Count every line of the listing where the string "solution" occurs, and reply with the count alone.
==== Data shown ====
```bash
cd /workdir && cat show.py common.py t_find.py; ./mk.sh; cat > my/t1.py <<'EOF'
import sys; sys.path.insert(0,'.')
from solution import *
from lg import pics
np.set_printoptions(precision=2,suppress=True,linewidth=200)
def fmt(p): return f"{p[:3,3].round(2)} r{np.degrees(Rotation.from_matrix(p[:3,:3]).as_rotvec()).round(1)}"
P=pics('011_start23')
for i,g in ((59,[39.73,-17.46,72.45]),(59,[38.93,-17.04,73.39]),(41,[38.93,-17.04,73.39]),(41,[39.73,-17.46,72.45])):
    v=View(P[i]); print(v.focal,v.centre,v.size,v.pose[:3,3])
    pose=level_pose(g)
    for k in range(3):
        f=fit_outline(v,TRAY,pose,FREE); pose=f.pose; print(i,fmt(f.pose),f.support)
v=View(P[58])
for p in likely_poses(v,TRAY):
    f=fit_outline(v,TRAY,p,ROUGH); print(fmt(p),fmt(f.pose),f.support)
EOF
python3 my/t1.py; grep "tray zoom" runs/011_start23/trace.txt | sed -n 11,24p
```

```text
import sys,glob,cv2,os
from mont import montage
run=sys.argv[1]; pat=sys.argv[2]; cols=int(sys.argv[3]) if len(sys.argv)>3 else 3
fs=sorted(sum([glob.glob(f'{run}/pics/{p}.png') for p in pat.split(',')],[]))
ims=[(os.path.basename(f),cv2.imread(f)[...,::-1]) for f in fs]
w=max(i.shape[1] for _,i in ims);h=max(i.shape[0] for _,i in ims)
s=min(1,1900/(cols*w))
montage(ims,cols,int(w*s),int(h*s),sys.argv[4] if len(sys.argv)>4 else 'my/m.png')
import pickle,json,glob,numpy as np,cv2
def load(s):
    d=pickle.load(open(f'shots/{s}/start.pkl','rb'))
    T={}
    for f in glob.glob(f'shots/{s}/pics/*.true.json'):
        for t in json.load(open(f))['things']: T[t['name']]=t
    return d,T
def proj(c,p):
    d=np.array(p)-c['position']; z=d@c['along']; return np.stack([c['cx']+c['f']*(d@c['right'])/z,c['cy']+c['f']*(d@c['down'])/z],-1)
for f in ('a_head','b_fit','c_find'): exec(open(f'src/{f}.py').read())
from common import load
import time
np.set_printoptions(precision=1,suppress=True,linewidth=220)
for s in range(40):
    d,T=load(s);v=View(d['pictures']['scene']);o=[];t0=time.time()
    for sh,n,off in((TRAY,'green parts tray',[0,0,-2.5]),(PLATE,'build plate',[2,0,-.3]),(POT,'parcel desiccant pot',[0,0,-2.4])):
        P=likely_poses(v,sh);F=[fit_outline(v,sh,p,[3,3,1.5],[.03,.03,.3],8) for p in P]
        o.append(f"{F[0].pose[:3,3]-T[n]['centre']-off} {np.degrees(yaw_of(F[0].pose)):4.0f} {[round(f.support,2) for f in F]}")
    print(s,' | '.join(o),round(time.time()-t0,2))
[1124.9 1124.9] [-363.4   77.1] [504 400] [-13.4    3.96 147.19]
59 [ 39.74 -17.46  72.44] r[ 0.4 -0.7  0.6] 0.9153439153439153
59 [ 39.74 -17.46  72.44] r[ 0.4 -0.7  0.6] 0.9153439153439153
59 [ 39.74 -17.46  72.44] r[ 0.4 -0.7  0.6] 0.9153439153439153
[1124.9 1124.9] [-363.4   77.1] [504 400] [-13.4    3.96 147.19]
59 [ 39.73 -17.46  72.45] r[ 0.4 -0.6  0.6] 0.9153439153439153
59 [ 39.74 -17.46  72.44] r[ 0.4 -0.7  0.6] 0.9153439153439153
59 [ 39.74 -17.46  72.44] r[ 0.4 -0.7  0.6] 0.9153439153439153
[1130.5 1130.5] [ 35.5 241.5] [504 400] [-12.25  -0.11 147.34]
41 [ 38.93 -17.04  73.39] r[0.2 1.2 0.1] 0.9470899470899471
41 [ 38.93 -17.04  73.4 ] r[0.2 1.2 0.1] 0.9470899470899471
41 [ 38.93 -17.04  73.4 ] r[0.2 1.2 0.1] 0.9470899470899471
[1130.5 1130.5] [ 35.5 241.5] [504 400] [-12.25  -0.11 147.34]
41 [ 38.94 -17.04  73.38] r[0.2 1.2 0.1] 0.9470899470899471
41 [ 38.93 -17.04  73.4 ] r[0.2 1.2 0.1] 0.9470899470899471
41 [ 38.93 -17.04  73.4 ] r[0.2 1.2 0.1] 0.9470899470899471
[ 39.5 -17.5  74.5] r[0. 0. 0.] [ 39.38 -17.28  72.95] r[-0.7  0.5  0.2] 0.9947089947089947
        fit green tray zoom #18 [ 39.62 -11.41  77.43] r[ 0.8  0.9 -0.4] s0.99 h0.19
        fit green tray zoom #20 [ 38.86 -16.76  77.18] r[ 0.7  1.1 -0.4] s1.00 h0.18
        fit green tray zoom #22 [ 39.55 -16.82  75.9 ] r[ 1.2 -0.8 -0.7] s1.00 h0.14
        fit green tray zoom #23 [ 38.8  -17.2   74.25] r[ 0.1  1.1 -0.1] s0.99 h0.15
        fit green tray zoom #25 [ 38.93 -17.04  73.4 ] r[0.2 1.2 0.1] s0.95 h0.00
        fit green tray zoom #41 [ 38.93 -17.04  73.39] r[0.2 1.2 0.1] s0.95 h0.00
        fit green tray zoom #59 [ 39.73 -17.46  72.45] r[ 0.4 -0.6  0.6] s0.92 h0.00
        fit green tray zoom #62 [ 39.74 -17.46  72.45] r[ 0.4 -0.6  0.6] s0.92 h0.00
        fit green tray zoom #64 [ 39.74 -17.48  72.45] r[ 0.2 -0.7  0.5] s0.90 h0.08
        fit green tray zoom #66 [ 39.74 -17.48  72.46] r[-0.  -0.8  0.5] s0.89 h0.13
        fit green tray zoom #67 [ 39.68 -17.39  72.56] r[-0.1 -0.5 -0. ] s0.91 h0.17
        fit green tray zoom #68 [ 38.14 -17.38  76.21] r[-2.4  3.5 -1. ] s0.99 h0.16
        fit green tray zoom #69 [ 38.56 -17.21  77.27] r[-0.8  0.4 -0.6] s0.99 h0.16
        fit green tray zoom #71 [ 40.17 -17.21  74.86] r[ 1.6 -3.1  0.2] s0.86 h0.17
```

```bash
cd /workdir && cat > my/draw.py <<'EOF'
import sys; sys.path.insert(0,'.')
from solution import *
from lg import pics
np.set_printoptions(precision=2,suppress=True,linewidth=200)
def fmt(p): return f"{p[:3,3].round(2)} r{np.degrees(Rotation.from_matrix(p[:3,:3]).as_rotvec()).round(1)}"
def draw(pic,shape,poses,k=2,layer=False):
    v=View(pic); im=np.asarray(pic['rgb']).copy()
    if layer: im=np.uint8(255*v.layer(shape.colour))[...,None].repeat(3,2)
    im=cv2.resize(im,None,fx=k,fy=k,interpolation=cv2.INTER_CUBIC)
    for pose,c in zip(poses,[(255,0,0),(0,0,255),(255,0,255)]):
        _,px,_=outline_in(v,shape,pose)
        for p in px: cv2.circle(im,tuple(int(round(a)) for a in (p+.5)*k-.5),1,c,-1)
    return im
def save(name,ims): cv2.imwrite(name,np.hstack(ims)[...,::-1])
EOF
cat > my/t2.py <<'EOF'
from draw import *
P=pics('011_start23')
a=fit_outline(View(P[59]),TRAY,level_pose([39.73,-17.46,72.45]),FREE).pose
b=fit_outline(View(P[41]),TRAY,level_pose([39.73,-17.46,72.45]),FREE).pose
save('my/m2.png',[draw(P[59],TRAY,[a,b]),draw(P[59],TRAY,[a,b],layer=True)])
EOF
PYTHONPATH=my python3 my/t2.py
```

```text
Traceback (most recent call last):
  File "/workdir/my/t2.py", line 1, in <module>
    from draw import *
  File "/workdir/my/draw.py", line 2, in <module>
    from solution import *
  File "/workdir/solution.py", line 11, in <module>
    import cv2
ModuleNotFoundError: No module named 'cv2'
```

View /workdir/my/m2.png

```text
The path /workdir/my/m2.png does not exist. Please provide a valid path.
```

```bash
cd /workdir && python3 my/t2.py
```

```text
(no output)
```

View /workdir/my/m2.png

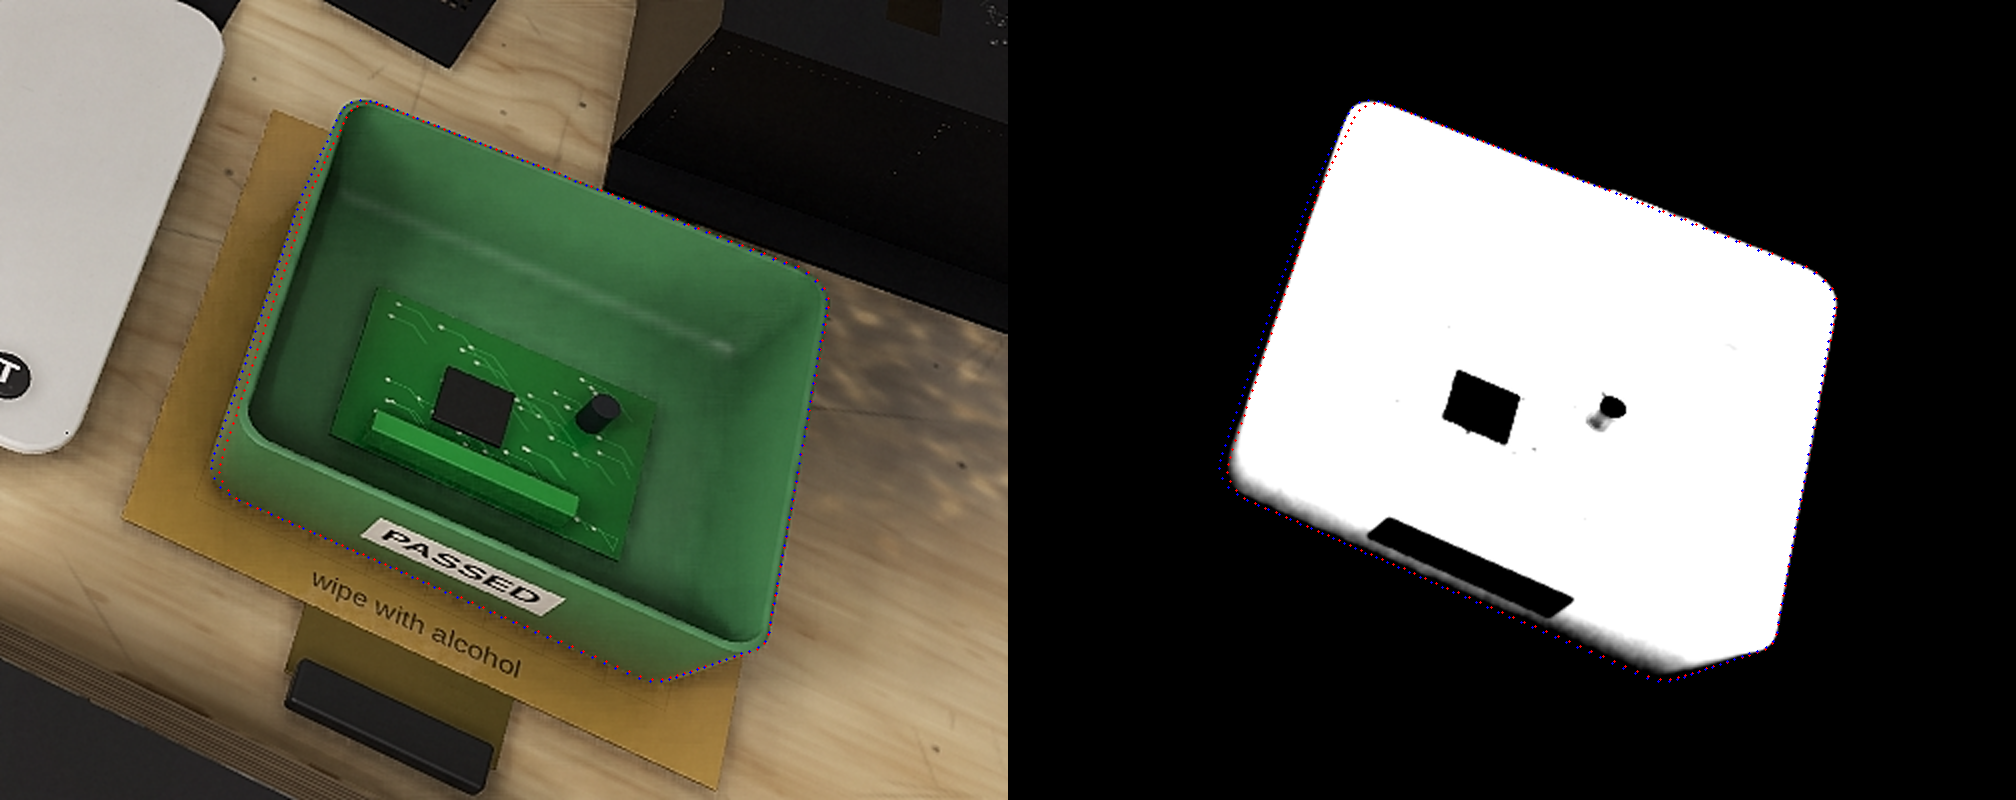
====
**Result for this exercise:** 4